MONA LISA
- Les carnets d'Asclépios
- 21 juil. 2023
- 3 min de lecture
Dernière mise à jour : 8 mai 2024

Aujourd’hui c’est aux urgences gynécologiques que je suis affecté. Mon changement de vie passe par une remise à niveau. Après six années de bons et loyaux services à l’hôpital public, ce dernier a eu ma peau et je pars pour l’aventure de la médecine générale. N’ayant pratiqué qu’en médecine interne et médecine polyvalente, je dois me refamiliariser avec les jeunes patients et avec l’appareil féminin.
Ainsi, j’officie au service d’accueil non programmé de la gynécologie. Après un saignement lors du premier trimestre de grossesse, des vomissements gravidiques, des douleurs pelviennes, le service de pédiatrie nous adresse une jeune fille de quatorze ans.
Le motif de leur demande est la pose d’un implant contraceptif.
Cette jeune femme arrive dans notre salle d’examen. Elle semble intimidée par le geste à venir. Elle a les yeux pétillants d’une enfant dans le corps d’une presque adulte. Je suis stupéfait par son apparence candide. Brune, de visage oblong, ses yeux d’un noir profond interpellent par la lumière qui en émane. Elle s’installe toute de noir vêtue et éclaire la pièce par son franc sourire omniprésent.
Après une brève introduction nous l’installons sur le fauteuil de torture. Pendant que ma collègue prépare le matériel, j’essaie de la divertir en faisant la conversation.
Elle habite dans l’est de la France depuis sa naissance mais rêve d’aller vivre dans le sud. Elle a connu Perpignan, Marseille et Sète. Elle est fascinée par la mer, le soleil et la culture méditerranéenne.
Nous discutons des joutes que j’ai eu la chance de suivre il y a quelques années dans la ville occitane. La puissance de l’impact des lances contre les boucliers envoyant avec force les guerriers d’un soir au fond du canal qui traverse la ville.
Elle me confie que sa ville de cœur reste la cité phocéenne. Son vieux port, son caractère multiculturel et populaire ont eu raison de la jeune Franc-comtoise. Le geste commence et je maintien l’échange. Elle est très anxieuse, le montre avec une pointe de théâtral. Point de doute, c’est une fille du sud. Je poursuis ma diversion à but antalgique et le geste se déroule sans grande difficulté.

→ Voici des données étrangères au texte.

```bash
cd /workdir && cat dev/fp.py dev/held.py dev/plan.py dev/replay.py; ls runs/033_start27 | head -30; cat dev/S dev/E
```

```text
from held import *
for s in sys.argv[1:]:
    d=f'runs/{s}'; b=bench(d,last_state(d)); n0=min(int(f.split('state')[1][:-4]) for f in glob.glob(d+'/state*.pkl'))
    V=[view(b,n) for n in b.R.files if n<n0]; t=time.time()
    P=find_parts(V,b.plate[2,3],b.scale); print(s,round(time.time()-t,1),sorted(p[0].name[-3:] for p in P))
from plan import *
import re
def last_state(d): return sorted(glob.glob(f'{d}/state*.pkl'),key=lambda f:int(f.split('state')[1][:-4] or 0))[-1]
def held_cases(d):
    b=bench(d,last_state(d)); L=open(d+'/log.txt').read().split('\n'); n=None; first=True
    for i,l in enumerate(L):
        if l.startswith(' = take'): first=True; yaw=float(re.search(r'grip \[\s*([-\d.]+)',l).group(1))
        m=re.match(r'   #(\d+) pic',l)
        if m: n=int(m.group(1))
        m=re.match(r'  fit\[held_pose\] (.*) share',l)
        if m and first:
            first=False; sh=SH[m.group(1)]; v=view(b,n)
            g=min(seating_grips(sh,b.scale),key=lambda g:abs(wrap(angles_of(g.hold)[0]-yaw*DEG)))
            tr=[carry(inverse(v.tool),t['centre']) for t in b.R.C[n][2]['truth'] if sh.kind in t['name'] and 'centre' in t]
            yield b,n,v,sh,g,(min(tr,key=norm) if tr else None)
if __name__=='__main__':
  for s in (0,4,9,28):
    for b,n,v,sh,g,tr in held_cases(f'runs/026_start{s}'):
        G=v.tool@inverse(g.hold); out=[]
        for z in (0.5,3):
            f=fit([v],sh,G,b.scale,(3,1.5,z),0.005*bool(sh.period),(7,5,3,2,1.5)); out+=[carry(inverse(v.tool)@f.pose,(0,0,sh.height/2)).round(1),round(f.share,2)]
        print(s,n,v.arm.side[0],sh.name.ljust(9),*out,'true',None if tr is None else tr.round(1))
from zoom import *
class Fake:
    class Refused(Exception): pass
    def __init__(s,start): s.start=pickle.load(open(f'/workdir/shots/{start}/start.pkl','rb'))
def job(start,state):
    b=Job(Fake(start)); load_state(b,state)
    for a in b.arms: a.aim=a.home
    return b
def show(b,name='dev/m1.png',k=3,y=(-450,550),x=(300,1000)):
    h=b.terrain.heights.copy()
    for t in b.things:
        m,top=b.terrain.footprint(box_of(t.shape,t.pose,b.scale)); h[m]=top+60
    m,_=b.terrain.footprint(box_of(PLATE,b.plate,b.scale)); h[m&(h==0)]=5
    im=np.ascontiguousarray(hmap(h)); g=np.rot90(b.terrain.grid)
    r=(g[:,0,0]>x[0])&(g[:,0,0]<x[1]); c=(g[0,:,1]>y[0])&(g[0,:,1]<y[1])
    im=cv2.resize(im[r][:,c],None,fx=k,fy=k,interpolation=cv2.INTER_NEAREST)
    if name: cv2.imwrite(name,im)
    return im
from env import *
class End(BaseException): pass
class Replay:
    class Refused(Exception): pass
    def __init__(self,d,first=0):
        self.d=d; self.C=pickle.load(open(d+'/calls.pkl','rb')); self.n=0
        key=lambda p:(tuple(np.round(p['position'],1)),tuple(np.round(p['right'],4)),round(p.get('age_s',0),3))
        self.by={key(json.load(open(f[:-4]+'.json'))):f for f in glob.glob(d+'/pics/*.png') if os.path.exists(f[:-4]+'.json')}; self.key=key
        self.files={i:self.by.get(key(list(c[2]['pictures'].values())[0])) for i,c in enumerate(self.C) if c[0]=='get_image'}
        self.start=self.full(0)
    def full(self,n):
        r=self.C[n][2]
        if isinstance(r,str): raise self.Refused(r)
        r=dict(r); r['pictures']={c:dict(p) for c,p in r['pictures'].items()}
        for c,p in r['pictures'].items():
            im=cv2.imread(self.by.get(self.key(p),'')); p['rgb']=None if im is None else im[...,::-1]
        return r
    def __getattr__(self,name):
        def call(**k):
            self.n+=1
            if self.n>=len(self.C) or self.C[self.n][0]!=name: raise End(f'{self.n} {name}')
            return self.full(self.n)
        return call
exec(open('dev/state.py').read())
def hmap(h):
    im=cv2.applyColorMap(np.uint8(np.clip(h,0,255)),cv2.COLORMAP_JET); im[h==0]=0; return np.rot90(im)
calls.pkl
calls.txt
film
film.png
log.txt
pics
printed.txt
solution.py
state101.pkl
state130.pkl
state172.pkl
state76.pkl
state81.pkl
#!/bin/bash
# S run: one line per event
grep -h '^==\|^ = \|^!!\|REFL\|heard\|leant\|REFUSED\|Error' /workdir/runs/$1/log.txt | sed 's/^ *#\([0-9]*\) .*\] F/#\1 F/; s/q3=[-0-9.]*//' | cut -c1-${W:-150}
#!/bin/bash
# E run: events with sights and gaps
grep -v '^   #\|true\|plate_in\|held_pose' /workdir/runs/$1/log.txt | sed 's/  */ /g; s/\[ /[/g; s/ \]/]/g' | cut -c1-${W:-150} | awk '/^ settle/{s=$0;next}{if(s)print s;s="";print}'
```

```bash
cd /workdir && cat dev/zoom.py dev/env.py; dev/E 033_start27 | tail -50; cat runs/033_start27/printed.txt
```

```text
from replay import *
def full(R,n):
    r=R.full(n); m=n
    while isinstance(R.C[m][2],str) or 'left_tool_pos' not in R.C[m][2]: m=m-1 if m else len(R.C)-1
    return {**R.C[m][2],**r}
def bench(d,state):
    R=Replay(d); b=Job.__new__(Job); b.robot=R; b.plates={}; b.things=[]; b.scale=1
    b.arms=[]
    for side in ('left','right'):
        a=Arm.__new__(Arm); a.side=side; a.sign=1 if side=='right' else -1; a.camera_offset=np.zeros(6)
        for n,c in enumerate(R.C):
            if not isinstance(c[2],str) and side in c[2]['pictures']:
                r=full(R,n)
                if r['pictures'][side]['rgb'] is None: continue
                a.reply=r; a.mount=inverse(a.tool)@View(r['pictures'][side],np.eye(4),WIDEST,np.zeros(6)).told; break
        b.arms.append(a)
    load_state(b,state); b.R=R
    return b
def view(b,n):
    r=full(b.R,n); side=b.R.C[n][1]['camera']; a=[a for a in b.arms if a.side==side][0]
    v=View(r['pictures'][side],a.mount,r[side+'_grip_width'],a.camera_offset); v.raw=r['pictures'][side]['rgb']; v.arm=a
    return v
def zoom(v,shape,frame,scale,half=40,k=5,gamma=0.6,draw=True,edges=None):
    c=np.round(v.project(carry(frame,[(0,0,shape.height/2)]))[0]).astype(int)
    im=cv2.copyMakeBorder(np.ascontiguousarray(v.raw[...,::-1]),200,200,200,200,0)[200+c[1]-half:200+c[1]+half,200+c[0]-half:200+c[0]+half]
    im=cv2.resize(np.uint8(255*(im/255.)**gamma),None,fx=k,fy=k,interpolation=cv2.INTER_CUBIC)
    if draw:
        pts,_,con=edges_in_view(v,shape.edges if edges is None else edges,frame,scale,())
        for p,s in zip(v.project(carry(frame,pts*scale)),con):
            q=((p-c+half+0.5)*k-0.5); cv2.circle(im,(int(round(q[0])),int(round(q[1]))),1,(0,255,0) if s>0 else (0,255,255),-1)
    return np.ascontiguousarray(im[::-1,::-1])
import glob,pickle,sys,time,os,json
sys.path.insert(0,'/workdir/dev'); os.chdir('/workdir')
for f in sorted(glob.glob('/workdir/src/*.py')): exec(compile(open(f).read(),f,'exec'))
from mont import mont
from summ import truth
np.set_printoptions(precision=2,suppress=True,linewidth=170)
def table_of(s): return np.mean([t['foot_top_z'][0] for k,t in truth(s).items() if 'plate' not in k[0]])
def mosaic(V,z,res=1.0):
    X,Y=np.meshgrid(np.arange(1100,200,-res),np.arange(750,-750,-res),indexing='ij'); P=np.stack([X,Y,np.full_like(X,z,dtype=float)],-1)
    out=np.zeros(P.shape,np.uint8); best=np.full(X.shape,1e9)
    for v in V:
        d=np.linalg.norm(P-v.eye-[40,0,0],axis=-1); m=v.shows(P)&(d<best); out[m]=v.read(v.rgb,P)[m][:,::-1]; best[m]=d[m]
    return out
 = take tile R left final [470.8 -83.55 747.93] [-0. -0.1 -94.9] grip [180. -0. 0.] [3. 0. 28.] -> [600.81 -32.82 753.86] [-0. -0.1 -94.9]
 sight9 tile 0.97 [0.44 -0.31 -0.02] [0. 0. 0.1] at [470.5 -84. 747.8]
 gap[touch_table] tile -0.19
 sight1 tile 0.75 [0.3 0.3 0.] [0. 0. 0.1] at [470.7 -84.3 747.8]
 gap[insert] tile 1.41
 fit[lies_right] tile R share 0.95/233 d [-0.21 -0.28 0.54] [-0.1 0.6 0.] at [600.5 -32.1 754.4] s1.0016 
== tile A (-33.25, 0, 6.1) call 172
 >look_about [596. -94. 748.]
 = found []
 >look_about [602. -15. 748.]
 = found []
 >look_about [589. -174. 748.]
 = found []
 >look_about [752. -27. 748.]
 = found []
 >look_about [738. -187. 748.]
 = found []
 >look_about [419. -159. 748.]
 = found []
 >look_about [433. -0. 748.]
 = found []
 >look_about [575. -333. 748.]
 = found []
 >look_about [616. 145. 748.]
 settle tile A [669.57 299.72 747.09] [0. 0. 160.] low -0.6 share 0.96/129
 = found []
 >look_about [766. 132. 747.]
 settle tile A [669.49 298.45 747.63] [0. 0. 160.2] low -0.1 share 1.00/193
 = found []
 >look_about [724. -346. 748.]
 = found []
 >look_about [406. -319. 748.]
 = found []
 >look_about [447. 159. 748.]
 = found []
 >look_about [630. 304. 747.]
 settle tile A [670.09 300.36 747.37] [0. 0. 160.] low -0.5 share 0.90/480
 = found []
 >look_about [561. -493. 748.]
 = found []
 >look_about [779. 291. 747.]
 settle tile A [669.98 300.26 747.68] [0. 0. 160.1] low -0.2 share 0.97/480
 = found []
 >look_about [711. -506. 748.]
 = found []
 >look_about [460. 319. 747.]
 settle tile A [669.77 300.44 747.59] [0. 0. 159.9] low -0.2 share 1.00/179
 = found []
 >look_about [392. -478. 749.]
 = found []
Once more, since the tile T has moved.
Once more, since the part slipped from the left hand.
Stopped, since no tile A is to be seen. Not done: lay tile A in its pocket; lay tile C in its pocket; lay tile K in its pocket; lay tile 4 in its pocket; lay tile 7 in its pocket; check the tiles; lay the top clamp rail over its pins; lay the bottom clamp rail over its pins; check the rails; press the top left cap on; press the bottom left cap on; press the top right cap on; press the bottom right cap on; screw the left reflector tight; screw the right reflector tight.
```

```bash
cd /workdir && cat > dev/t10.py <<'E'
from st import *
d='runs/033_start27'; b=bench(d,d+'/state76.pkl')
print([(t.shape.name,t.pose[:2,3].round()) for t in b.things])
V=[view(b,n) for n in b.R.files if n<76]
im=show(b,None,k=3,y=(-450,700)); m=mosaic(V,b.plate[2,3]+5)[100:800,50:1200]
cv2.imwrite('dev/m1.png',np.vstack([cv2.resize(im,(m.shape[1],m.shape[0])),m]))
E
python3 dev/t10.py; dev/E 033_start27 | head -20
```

Avant de sortir elle a rigolé et fait des blagues d’adolescente. Sa manière de vivre l’instant en étant plus tout à fait une enfant et pas encore une adulte. Elle a ainsi pu regagner le service qui nous l’avait confiée.
Vous vous demandez surement pourquoi je vous rapporte cette histoire qui n’a rien d’extraordinaire.
Tout simplement parce que cette pose d’implant n’avait rien de banale. Elle a été recommandée par l’équipe de pédiatrie suite à son motif d’hospitalisation. Cette jeune femme avait contracté deux infections sexuellement transmissibles suite à des rapports non protégés qu’elle avait eu dans le cadre d’actes de prostitution. Cette patiente encore empreinte de l’innocence de son âge avait été enrôlée via des réseaux sociaux dans un réseau de proxénétisme pour mineure. Elle était ainsi vendue à des hommes sans scrupules qui lui avaient volée sa candeur en échange d’une chlamydia et d’un gonocoque. J’ai été surpris par le contraste de cette adolescente pétillante, souriante avec des rêves plein la tête et l’horreur dont elle a été victime.
On ne se rend compte de la misère de notre société que lorsqu’on la côtoie.
Je pense beaucoup à elle depuis cette consultation. J’espère profondément qu’elle saura trouver sa place au soleil, celle à laquelle nous aspirons tous, cet endroit qui nettoie nos plaies et nous aide à trouver le repos et la paix.